Alla fine del xix secolo, convivono due mondi opposti. Da un lato, l’opulenza e lo splendore. Dall’altro, i peggiori vizi dell’uomo: alcol, denaro e sesso. È su questo confine, nel cuore del famigerato Triangolo Nero, che una ricca famiglia cerca di affermarsi pretendendo di liberare la città dalla corruzione. Gli Stallworth, guidati con pugno di ferro dal loro patriarca, l’influente e implacabile giudice James Stallworth, coadiuvato dal figlio Edward, predicatore dai sermoni incendiari, e dal genero Duncan Phair, giovane avvocato dalla carriera promettente, hanno un piano impeccabile: estirpare il male annientando una famiglia di corrotti e criminali: gli Shanks. 

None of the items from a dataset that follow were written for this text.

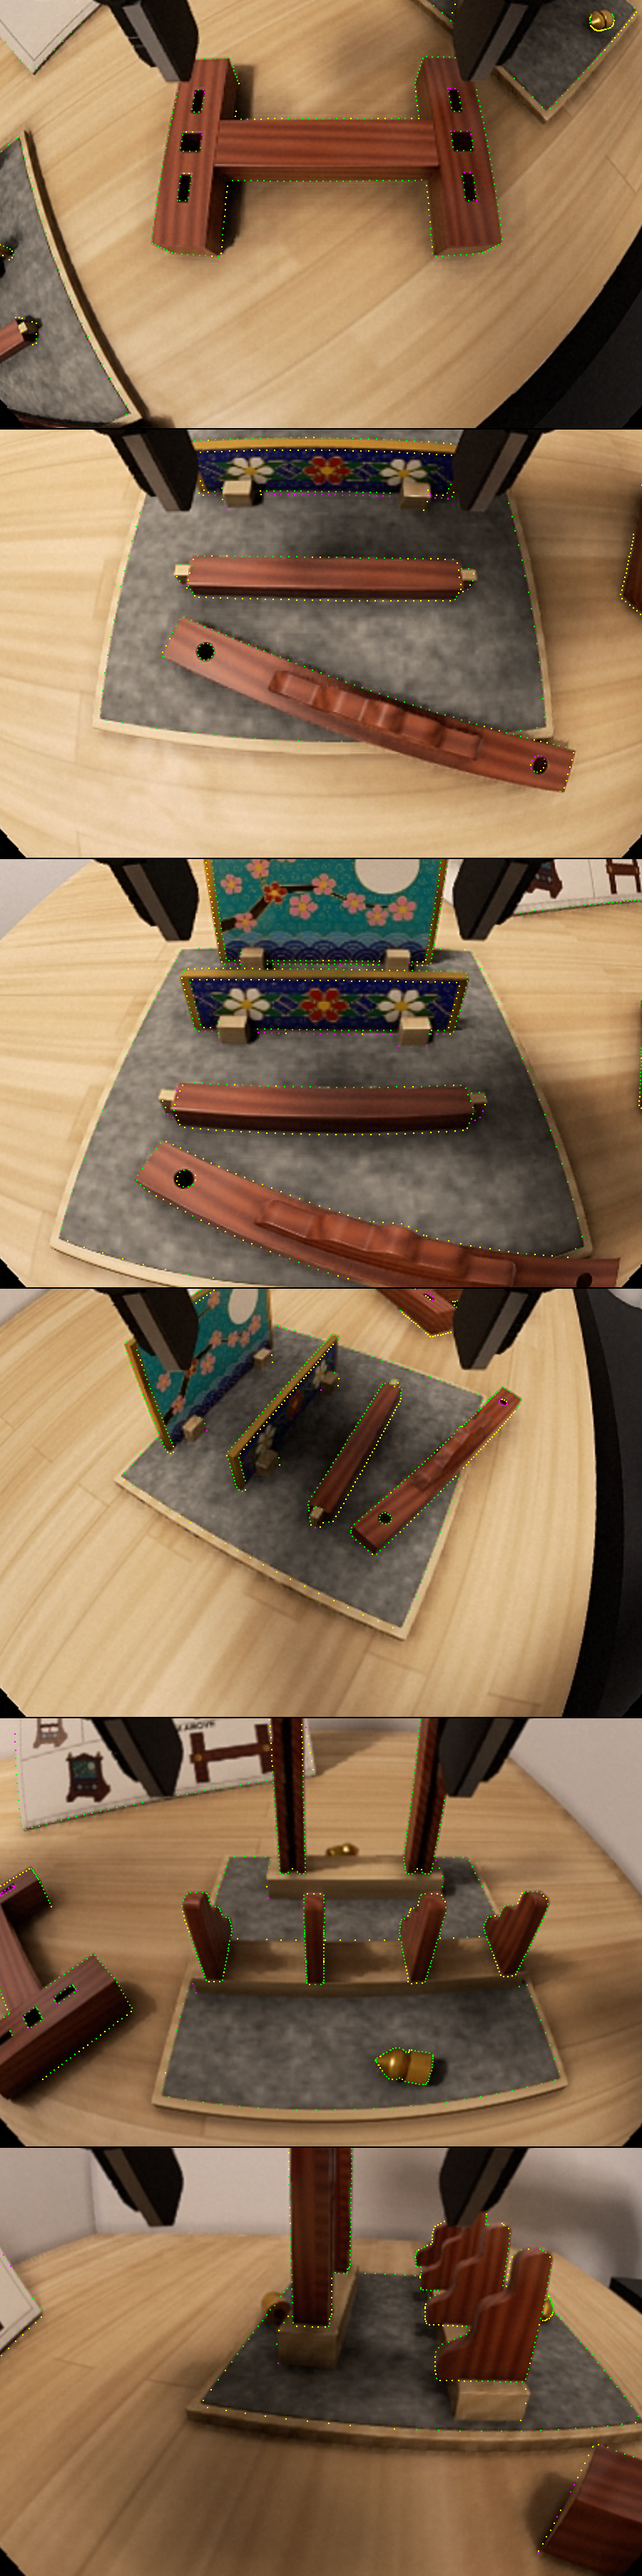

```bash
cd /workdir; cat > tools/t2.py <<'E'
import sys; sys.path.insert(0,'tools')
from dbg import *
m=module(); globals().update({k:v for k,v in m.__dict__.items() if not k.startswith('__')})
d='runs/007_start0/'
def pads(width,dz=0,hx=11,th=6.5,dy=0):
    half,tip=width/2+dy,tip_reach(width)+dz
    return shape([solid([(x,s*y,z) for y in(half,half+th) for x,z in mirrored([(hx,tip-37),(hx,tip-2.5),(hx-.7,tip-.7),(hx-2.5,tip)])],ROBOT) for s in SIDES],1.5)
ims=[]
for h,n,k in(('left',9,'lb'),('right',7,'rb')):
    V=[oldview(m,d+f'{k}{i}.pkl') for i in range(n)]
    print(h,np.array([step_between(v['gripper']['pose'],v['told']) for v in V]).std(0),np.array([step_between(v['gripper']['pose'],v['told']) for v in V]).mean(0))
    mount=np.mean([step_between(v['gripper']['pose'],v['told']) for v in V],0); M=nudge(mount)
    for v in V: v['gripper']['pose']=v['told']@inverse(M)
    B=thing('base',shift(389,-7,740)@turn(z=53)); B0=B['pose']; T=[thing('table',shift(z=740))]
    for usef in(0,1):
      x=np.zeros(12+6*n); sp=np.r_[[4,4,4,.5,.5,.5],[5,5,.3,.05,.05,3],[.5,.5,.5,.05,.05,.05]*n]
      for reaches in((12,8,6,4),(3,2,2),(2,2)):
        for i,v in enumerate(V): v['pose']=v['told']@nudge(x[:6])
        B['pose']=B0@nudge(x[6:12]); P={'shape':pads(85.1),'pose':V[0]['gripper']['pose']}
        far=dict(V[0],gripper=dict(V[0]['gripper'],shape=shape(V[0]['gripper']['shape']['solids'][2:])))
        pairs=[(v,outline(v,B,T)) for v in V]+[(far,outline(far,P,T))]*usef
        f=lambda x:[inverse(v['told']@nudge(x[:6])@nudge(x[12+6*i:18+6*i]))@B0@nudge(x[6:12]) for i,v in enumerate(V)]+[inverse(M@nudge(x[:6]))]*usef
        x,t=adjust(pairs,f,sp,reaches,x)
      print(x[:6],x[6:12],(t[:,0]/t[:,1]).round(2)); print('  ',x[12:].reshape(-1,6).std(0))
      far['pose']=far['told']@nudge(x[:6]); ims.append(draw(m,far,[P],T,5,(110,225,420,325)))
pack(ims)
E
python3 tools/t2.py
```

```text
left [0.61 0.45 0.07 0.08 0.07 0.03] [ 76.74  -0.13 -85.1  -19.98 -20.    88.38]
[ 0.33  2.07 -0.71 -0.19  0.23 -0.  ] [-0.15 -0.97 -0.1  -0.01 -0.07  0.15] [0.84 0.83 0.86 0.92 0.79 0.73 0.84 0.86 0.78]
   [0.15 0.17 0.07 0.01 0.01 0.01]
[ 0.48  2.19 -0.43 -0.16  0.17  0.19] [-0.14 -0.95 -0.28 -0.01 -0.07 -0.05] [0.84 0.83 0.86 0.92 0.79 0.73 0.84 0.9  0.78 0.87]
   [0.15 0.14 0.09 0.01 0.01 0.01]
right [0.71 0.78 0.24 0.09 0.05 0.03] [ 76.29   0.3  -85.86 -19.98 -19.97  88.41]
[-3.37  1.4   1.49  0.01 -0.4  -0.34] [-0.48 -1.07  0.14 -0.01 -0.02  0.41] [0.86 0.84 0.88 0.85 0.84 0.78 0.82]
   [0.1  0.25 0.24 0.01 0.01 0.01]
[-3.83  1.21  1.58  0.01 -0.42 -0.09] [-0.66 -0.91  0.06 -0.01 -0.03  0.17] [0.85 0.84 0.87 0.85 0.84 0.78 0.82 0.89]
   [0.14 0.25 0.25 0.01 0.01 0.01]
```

Ero molto tentata e allo stesso tempo spaventata da questa stampa, nonostante avessi scelto di non leggere nemmeno la trama.
Mi ero fatta trascinare dalla saga Blackwater, scritta molto bene ma dalla storia che, ahimè, iniziava benissimo per poi andare sempre più in noia e un finale che purtroppo mi ha deluso molto.

Quindi, visto che la penna di McDowell mi piaceva comunque, ho aspettato (decisamente poco) prima di vederlo comparire su Storytel e ho iniziato ad ascoltarlo, per farmene un idea: fosse stato deludente non ci avrei speso soldi, altrimenti sarebbe stato un affarone scoprire qualcosa di interessante.
Vi anticipo che l'ho acquistato una volta finito.

La storia mi è piaciuta e, lo devo ammettere, sono stata vittima ancora del marketing. 
Vederlo vicino agli altri volumi dell'autore, con quello stile così particolare...ed il prezzo praticamente regalato se parliamo di un romanzo che si aggira sopra le 500 pagine (o almeno è così adesso...ma non divaghiamo!)

La trama parte raccontandoci un po', a frammenti, il capodanno 1882 a New York, spaccando la narrazione abilmente fra le principali classi sociali: ricchi e poveri. Si delinea già una differenza geografica e sociale molto ampia. 
Tutto questo per poi addentrarci a conoscere i protagonisti di questa vicenda. 

Inizialmente (come al solito mi capita) ho faticato molto nel distinguere e collocare le tante figure che appaiono e descritte in modo dinamico, senza fare diventare un elenco la loro presentazione Infatti per molti dovremo aspettare un attimino per scoprirne il passato, i legami familiari, e quindi aver più chiaro in mente l'albero genealogico.
Ma ci concentriamo su due famiglie: Stallworth e Shanks. 
Ovviamente agli antipodi.

Gli Stallworth fanno parte dell'aristocrazia e vantano una reputazione immacolata, con un giudice come capofamiglia, il genero avvocato che segue le orme paterne e il figlio pastore. Dal giudice parte l'idea di ripulire il Triangolo Nero, ovvero una delle zone più malfamate e pericolose della città. Non per bontà, ma per spazzare via quella gente, ritenuta indecente, e per fare una sorta di pubblicità alla famiglia, soprattutto al genero, cosicché possa assicurargli occasioni politiche di carriera molto proficue.

Dall'altra parte abbiamo le Shanks. Parlo al femminile perché si tratta principalmente di donne che hanno saputo creare la propria fortuna e una buona reputazione in quel luogo poco raccomandabile.
La capostipite è Lena, conosciuta come Black Lena, un immigrata tedesca che ha già avuto a che fare con gli Stallworth e non lo ha scordato. Gestisce una sorta di banco dei pegni, copertura per la ricettazione, ma pagando sempre il giusto si è fatta clienti fedeli ed affidabili, ed un nome rispettato da quella comunità. Ma non solo per questa ragione, sa sistemare gli affari non solo tramite il denaro. 
Altra figura importante, e che verrà presa di mira per il suo aiuto alle donne della zona, è una delle figlie di Lena, che si occupa di aborti in modo decisamente migliore rispetto a certi macellai in cui potrebbero finire queste poverette. Decotti o, alla peggio, operazioni che purtroppo non sempre riescono, ma c'è un rimedio a tutto. Non dimentichiamo dove vivono.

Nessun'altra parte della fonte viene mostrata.